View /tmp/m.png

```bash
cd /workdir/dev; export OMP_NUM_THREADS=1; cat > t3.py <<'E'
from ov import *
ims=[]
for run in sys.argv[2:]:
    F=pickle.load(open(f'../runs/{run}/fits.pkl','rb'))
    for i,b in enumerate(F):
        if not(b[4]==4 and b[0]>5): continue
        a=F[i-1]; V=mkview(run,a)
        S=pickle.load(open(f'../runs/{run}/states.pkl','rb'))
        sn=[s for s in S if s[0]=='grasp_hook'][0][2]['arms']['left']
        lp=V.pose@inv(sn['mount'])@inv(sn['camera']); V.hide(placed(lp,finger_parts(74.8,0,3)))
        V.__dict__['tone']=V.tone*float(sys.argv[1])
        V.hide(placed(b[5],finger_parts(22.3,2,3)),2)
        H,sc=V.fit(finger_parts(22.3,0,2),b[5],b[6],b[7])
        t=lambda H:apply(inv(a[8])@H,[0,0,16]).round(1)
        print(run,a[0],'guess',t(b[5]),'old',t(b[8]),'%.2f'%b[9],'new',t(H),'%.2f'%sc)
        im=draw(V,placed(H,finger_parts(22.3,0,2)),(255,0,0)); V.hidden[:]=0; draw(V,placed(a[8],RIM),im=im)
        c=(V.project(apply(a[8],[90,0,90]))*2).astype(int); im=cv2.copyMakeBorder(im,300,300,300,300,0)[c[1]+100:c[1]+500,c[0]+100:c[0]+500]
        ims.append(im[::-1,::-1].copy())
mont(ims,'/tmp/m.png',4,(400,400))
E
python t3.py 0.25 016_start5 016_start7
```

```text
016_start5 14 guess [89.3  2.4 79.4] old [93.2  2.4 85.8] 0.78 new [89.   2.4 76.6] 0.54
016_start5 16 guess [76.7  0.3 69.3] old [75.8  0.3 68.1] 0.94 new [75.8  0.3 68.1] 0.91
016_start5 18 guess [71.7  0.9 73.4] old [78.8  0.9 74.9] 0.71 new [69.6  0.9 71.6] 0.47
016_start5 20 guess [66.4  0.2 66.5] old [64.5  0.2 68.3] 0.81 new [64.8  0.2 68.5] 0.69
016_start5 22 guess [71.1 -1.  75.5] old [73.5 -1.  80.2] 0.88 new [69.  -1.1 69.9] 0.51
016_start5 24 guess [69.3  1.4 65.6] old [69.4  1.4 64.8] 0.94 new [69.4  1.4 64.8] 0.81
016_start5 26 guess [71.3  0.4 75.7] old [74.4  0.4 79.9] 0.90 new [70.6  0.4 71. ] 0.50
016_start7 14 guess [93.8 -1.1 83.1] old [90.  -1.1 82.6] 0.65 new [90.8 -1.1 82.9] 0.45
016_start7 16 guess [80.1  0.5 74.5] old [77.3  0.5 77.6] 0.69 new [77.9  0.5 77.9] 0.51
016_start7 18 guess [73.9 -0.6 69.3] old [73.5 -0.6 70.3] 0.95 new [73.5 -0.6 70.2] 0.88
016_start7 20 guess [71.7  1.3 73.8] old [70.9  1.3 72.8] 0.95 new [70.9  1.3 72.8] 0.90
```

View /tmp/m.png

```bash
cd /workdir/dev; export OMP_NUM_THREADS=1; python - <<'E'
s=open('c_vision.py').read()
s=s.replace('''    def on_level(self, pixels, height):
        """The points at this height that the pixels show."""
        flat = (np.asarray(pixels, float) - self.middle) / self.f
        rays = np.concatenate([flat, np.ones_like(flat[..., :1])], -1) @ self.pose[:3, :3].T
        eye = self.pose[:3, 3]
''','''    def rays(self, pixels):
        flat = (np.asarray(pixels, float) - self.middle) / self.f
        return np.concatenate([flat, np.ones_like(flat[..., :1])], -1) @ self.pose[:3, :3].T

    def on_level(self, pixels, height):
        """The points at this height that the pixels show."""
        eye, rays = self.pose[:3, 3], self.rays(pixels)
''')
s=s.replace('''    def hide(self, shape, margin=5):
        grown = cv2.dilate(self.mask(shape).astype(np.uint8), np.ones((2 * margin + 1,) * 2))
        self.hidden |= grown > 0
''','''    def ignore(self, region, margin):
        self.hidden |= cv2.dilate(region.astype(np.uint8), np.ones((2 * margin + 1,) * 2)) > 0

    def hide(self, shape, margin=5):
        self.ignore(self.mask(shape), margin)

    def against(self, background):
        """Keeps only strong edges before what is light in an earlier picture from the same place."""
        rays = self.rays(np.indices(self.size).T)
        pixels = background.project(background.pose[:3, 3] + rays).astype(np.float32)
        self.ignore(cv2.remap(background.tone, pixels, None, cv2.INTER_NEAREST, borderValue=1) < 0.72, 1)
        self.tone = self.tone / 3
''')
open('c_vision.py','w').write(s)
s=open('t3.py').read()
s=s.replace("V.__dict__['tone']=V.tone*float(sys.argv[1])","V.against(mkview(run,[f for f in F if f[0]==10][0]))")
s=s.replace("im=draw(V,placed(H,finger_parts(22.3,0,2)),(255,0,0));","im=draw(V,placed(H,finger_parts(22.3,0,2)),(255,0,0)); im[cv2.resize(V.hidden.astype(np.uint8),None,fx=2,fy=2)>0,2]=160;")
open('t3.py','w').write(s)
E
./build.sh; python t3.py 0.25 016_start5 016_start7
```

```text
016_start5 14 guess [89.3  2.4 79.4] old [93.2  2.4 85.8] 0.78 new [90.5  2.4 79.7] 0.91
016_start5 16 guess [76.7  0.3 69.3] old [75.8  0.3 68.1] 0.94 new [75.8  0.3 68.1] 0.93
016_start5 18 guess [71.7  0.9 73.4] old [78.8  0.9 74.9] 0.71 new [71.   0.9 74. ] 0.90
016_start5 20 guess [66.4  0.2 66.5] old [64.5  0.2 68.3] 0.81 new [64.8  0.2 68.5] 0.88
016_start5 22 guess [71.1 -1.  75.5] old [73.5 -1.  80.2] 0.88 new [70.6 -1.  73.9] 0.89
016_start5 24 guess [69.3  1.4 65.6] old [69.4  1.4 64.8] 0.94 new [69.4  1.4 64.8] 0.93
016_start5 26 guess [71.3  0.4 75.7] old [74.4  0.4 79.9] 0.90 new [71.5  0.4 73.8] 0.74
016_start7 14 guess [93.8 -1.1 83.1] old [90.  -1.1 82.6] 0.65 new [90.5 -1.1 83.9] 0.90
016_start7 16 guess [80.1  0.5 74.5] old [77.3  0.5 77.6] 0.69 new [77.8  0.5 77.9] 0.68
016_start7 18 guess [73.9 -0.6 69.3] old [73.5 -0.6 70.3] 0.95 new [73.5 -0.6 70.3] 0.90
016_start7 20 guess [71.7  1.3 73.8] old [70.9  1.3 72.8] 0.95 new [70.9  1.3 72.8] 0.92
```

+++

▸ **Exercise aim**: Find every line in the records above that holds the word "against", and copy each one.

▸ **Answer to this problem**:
    def against(self, background):
s=s.replace("V.__dict__['tone']=V.tone*float(sys.argv[1])","V.against(mkview(run,[f for f in F if f[0]==10][0]))")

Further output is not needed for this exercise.